Furthermore, recAN showed no group differences in cytokines when compared to HC, which is consistent with the findings from the largest study to date that included recovered patients [54], while another study reported reduced TNF-α in recovered individuals in comparison to HC but no group difference for IL-6 [55]. Our finding of no longitudinal change in cytokine concentrations over the course of short-term weight restoration is partly in line with previous findings: The meta-analysis from Solmi et al. [8] as well as a more recent study [14] found no significant difference in IL-6 concentrations before and after weight gain, while for TNF-α no difference [8] or a decrease from baseline to reassessment [14] were reported.
Additionally, our exploratory correlational analyses did not show any correlation between cytokine concentrations and indicators of undernutrition (BMI-SDS, leptin concentrations) or psychopathology for any of the groups. The heterogeneity of the published results emphasizes the complexity of possible inflammatory processes in AN and the need for further large-scale studies to identify potential patient subgroups prone to systemic inflammation [54].
The absence of any association between measures of gray matter (GM) and serum concentrations of IL-6 or TNF-α in any of the groups may be attributed to the lack of peripheral inflammation in the sample. None of the study participants exhibited cytokine concentrations indicative of systemic inflammation, as all values were below established clinical thresholds. Therefore, it seems unlikely that the marked and widespread CT reductions observed in underweight adolescent and young females with AN are due to (sub)-inflammatory processes. Recently, higher serum concentrations of the neuronal damage marker NF-L were found to be associated with lower CT in several brain regions in a study sample of acAN-TP1 similar to ours, which implies axonal damage as a potential underlying mechanism of cortical thinning [33]. However, an exploratory analysis in part of this sample did not find a correlation between serum concentrations of NF-L and IL-6 or TNF-α (Supplementary Table S2), again rendering it unlikely that (sub)-inflammatory processes that can be captured with IL-6 or TNF-α explain GM decreases in acute AN. While various other mechanisms of CT reduction have been hypothesized (e.g., the loss, damage or remodeling of glia and/or neurons, see Introduction), a recent study using a virtual histology approach highlighted that the most vulnerable regions are those with a higher density of energetically demanding cells in adolescents and young female patients [18]. This further supports longitudinal findings showing a strong association between GM changes in AN and nutritional status.

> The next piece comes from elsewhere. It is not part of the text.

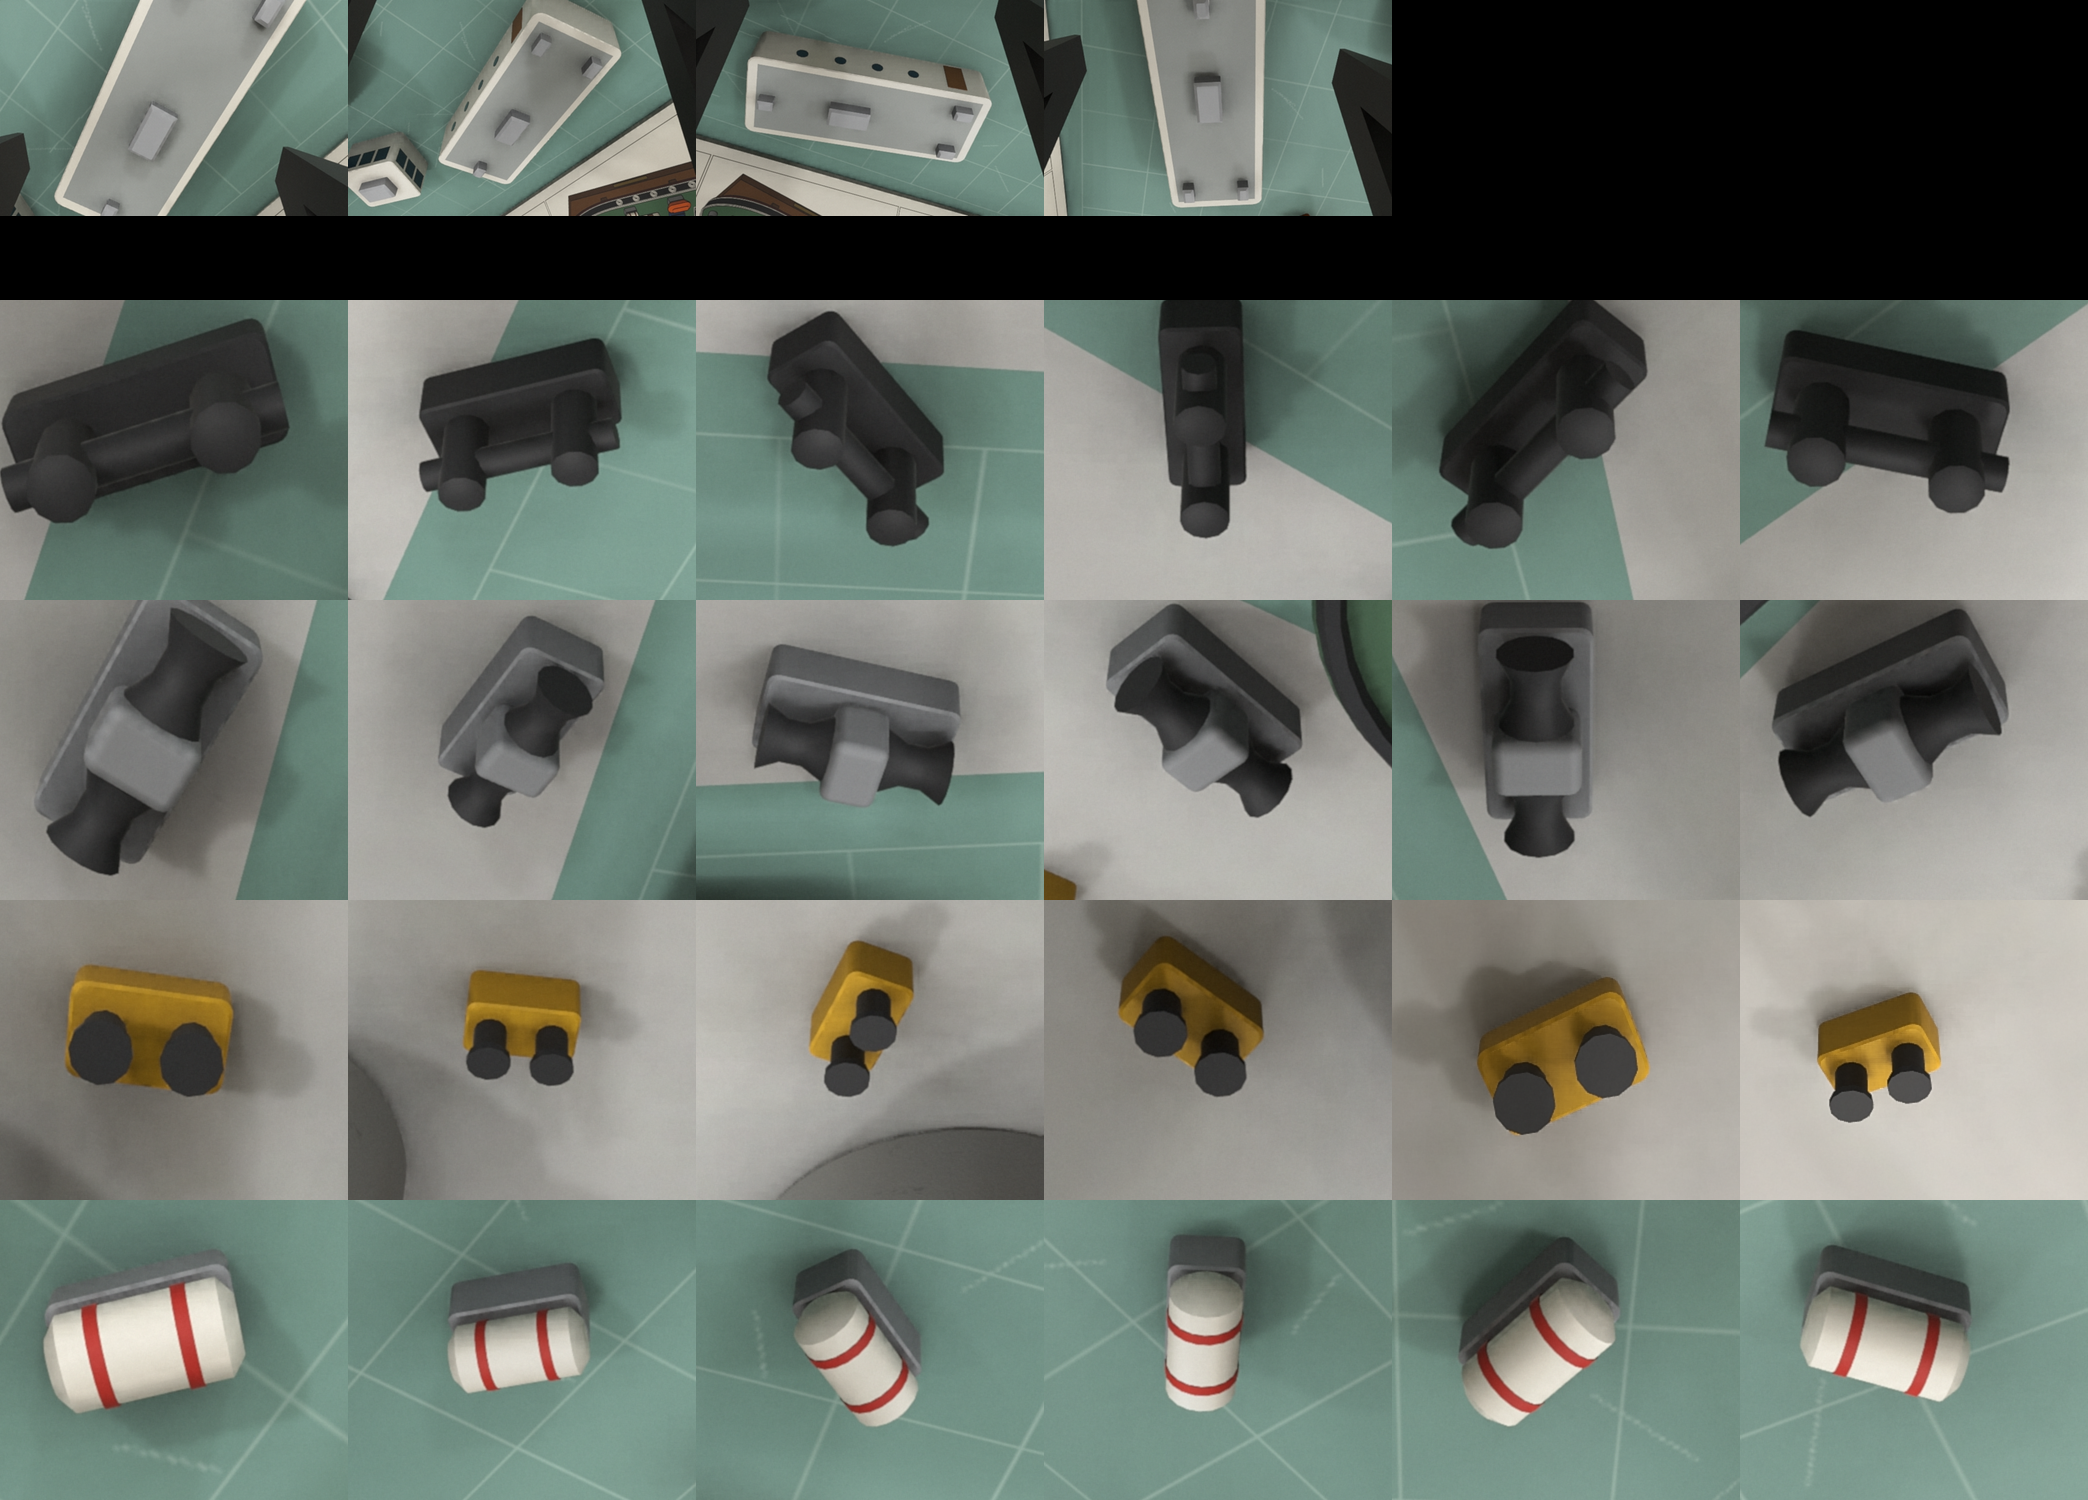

However, these findings were mostly obtained in adolescents and young female participants, and the recovery was slower in older participants [18]. Since also the heterogeneity of findings regarding cytokine concentrations in different eating disorder patient populations seems to be related to age effects [1], future studies should investigate whether sub-inflammatory processes might play a role in the long-term maintenance or worsening of CT reductions in (chronic) adult patients.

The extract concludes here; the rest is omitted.